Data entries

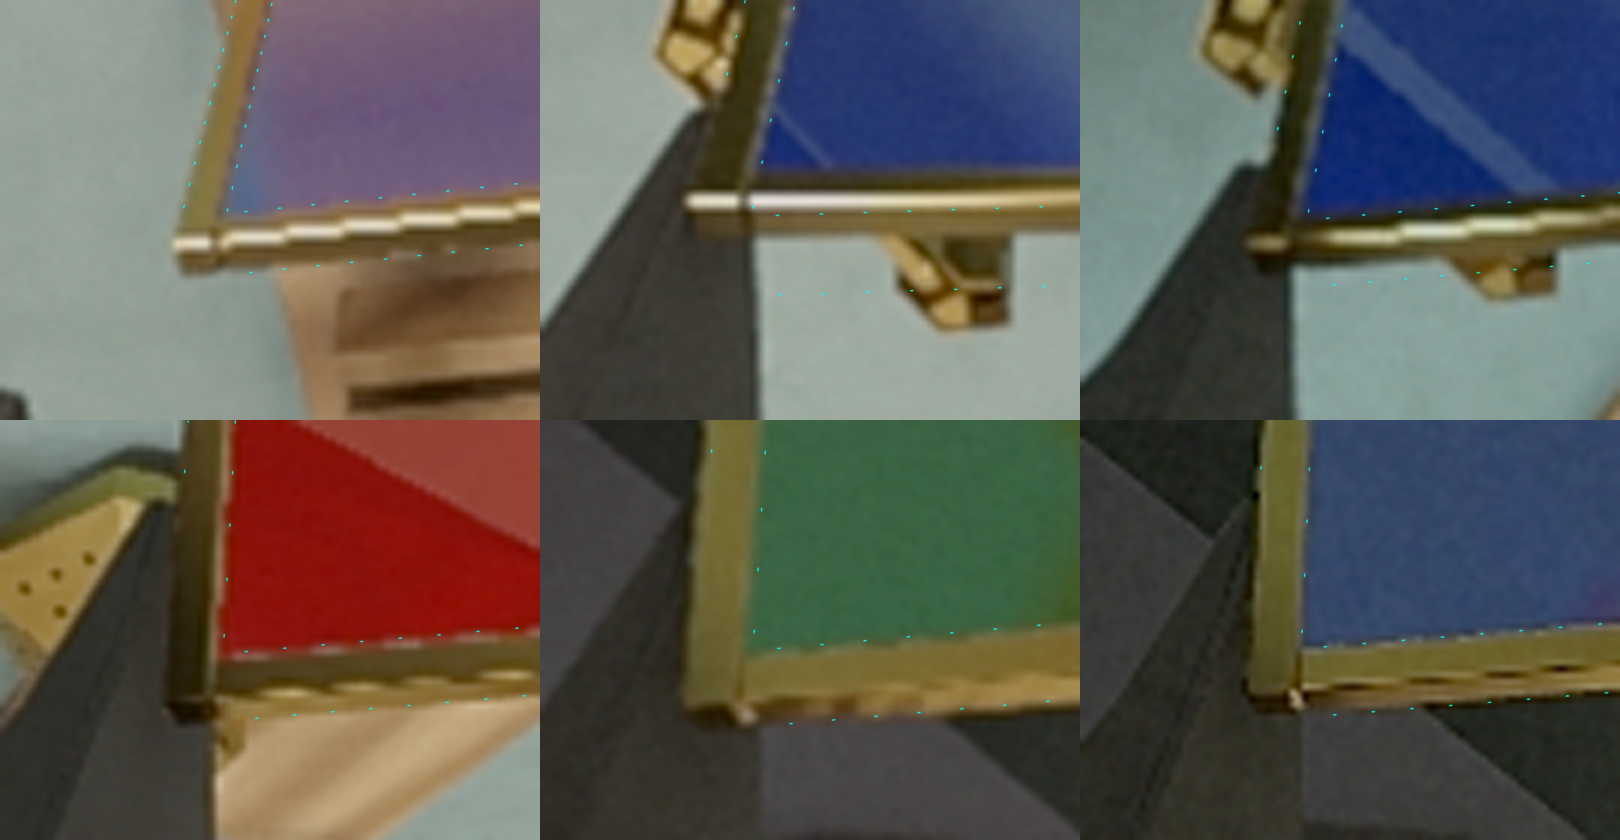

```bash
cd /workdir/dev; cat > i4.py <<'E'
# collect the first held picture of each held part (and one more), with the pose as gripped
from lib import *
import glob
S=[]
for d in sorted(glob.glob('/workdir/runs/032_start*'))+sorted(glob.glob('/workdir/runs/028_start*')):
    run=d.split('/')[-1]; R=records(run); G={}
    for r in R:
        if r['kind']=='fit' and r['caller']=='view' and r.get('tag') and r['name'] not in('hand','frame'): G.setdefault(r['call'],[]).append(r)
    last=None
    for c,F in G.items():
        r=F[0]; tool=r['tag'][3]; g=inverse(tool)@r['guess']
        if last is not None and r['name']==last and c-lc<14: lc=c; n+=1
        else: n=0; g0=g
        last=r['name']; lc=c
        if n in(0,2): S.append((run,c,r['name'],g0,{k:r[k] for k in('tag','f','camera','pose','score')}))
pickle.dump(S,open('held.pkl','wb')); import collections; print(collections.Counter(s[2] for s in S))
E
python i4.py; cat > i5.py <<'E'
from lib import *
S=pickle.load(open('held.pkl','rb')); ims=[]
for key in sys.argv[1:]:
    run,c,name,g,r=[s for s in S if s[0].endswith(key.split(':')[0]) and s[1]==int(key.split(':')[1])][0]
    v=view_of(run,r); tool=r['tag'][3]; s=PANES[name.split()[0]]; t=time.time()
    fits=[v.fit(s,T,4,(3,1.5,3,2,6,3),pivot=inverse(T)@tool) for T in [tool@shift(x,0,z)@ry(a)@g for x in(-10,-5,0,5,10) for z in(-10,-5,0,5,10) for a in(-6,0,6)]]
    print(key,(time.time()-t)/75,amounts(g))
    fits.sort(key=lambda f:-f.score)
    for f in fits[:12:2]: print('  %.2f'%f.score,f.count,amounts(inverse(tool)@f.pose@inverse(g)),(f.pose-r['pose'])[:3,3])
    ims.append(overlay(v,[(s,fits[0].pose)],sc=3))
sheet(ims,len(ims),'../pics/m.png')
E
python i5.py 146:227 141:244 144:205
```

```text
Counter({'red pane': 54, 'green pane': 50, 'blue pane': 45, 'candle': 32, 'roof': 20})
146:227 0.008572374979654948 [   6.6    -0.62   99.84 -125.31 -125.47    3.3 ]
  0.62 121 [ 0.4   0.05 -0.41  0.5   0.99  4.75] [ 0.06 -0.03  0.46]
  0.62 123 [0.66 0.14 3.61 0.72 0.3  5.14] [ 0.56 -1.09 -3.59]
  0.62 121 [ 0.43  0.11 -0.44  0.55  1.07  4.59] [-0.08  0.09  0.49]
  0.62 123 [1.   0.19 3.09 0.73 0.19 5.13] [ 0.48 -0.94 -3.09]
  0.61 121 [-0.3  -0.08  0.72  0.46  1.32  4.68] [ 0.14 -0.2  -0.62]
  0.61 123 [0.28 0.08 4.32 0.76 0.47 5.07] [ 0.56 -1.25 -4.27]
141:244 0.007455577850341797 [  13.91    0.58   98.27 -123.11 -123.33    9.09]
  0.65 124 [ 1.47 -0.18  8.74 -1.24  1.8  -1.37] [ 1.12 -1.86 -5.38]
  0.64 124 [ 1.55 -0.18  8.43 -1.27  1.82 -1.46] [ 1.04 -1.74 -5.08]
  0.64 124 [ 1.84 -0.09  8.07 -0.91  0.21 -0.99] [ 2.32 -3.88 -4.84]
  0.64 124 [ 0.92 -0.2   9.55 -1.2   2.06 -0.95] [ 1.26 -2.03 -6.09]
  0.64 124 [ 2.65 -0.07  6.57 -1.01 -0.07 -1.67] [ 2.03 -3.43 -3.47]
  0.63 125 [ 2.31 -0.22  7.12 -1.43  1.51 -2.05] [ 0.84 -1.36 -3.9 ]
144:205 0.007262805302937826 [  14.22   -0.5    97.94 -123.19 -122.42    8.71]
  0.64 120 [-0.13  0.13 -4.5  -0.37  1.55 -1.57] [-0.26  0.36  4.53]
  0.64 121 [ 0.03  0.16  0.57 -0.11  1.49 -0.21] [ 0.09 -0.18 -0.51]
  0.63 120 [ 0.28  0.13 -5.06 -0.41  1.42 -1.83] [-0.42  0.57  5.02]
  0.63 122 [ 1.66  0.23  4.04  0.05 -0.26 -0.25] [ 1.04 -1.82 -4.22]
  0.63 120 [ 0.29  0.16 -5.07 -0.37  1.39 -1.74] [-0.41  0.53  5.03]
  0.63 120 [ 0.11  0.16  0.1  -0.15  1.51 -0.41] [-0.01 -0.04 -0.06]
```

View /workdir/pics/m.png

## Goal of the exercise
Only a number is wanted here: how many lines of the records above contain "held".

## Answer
3